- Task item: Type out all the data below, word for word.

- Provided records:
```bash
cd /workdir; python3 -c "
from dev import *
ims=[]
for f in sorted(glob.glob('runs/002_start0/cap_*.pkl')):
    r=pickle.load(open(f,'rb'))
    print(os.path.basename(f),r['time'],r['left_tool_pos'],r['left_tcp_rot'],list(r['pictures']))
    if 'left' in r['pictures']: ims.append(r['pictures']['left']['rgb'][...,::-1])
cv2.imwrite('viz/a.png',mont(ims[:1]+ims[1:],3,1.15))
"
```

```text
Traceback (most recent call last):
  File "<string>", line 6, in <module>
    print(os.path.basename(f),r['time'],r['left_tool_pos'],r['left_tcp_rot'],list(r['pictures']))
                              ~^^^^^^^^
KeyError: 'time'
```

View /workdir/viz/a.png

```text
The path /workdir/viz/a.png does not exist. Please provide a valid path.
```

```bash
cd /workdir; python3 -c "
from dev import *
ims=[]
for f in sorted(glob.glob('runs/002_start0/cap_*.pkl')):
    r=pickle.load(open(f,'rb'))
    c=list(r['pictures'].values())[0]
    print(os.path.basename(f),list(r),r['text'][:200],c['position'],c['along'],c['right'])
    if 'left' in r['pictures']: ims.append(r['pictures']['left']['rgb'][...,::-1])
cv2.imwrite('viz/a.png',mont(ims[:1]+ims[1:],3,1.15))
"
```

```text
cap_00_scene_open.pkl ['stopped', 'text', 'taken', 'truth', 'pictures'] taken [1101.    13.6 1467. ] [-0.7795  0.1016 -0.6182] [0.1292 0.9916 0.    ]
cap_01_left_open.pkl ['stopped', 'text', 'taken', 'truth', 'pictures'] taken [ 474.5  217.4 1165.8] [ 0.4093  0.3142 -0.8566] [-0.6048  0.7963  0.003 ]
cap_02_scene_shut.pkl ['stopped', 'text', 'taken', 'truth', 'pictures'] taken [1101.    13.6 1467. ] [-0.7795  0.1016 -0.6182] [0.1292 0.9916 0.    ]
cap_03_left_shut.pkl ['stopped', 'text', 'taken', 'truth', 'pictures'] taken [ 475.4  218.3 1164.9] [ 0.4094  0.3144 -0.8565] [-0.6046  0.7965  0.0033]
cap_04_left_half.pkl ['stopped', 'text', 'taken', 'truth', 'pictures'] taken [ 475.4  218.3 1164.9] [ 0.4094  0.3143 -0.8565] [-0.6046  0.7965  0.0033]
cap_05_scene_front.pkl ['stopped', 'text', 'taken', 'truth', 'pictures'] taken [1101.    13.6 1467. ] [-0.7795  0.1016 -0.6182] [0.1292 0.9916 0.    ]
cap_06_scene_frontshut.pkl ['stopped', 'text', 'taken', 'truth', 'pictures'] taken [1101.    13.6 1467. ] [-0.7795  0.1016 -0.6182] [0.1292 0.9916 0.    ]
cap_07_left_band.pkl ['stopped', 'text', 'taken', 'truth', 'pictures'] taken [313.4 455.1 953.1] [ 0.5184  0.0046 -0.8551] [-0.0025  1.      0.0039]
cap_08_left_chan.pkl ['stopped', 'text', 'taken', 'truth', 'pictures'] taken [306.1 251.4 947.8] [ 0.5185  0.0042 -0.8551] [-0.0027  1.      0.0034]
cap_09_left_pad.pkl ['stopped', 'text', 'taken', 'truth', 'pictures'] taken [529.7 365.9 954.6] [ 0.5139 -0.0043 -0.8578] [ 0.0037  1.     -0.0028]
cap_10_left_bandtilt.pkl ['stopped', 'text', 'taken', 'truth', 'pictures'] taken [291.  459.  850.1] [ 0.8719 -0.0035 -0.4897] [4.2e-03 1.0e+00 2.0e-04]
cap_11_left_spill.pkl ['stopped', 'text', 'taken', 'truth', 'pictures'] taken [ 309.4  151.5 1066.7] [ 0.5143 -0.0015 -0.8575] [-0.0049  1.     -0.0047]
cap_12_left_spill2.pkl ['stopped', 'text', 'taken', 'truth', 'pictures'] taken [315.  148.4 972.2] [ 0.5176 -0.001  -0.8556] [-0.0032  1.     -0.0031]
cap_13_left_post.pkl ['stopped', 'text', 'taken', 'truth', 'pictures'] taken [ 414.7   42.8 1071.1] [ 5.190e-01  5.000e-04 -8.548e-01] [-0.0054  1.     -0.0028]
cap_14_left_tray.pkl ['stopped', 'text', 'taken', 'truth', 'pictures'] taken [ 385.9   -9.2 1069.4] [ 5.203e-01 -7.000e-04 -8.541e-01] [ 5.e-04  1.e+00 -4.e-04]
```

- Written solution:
```bash
cd /workdir; python3 -c "
from dev import *
ims=[]
for f in sorted(glob.glob('runs/002_start0/cap_*.pkl')):
    r=pickle.load(open(f,'rb'))
    print(os.path.basename(f),r['time'],r['left_tool_pos'],r['left_tcp_rot'],list(r['pictures']))
    if 'left' in r['pictures']: ims.append(r['pictures']['left']['rgb'][...,::-1])
cv2.imwrite('viz/a.png',mont(ims[:1]+ims[1:],3,1.15))
"
```

```text
Traceback (most recent call last):
  File "<string>", line 6, in <module>
    print(os.path.basename(f),r['time'],r['left_tool_pos'],r['left_tcp_rot'],list(r['pictures']))
                              ~^^^^^^^^
KeyError: 'time'
```

View /workdir/viz/a.png

```text
The path /workdir/viz/a.png does not exist. Please provide a valid path.
```

```bash
cd /workdir; python3 -c "
from dev import *
ims=[]
for f in sorted(glob.glob('runs/002_start0/cap_*.pkl')):
    r=pickle.load(open(f,'rb'))
    c=list(r['pictures'].values())[0]
    print(os.path.basename(f),list(r),r['text'][:200],c['position'],c['along'],c['right'])
    if 'left' in r['pictures']: ims.append(r['pictures']['left']['rgb'][...,::-1])
cv2.imwrite('viz/a.png',mont(ims[:1]+ims[1:],3,1.15))
"
```

```text
cap_00_scene_open.pkl ['stopped', 'text', 'taken', 'truth', 'pictures'] taken [1101.    13.6 1467. ] [-0.7795  0.1016 -0.6182] [0.1292 0.9916 0.    ]
cap_01_left_open.pkl ['stopped', 'text', 'taken', 'truth', 'pictures'] taken [ 474.5  217.4 1165.8] [ 0.4093  0.3142 -0.8566] [-0.6048  0.7963  0.003 ]
cap_02_scene_shut.pkl ['stopped', 'text', 'taken', 'truth', 'pictures'] taken [1101.    13.6 1467. ] [-0.7795  0.1016 -0.6182] [0.1292 0.9916 0.    ]
cap_03_left_shut.pkl ['stopped', 'text', 'taken', 'truth', 'pictures'] taken [ 475.4  218.3 1164.9] [ 0.4094  0.3144 -0.8565] [-0.6046  0.7965  0.0033]
cap_04_left_half.pkl ['stopped', 'text', 'taken', 'truth', 'pictures'] taken [ 475.4  218.3 1164.9] [ 0.4094  0.3143 -0.8565] [-0.6046  0.7965  0.0033]
cap_05_scene_front.pkl ['stopped', 'text', 'taken', 'truth', 'pictures'] taken [1101.    13.6 1467. ] [-0.7795  0.1016 -0.6182] [0.1292 0.9916 0.    ]
cap_06_scene_frontshut.pkl ['stopped', 'text', 'taken', 'truth', 'pictures'] taken [1101.    13.6 1467. ] [-0.7795  0.1016 -0.6182] [0.1292 0.9916 0.    ]
cap_07_left_band.pkl ['stopped', 'text', 'taken', 'truth', 'pictures'] taken [313.4 455.1 953.1] [ 0.5184  0.0046 -0.8551] [-0.0025  1.      0.0039]
cap_08_left_chan.pkl ['stopped', 'text', 'taken', 'truth', 'pictures'] taken [306.1 251.4 947.8] [ 0.5185  0.0042 -0.8551] [-0.0027  1.      0.0034]
cap_09_left_pad.pkl ['stopped', 'text', 'taken', 'truth', 'pictures'] taken [529.7 365.9 954.6] [ 0.5139 -0.0043 -0.8578] [ 0.0037  1.     -0.0028]
cap_10_left_bandtilt.pkl ['stopped', 'text', 'taken', 'truth', 'pictures'] taken [291.  459.  850.1] [ 0.8719 -0.0035 -0.4897] [4.2e-03 1.0e+00 2.0e-04]
cap_11_left_spill.pkl ['stopped', 'text', 'taken', 'truth', 'pictures'] taken [ 309.4  151.5 1066.7] [ 0.5143 -0.0015 -0.8575] [-0.0049  1.     -0.0047]
cap_12_left_spill2.pkl ['stopped', 'text', 'taken', 'truth', 'pictures'] taken [315.  148.4 972.2] [ 0.5176 -0.001  -0.8556] [-0.0032  1.     -0.0031]
cap_13_left_post.pkl ['stopped', 'text', 'taken', 'truth', 'pictures'] taken [ 414.7   42.8 1071.1] [ 5.190e-01  5.000e-04 -8.548e-01] [-0.0054  1.     -0.0028]
cap_14_left_tray.pkl ['stopped', 'text', 'taken', 'truth', 'pictures'] taken [ 385.9   -9.2 1069.4] [ 5.203e-01 -7.000e-04 -8.541e-01] [ 5.e-04  1.e+00 -4.e-04]
```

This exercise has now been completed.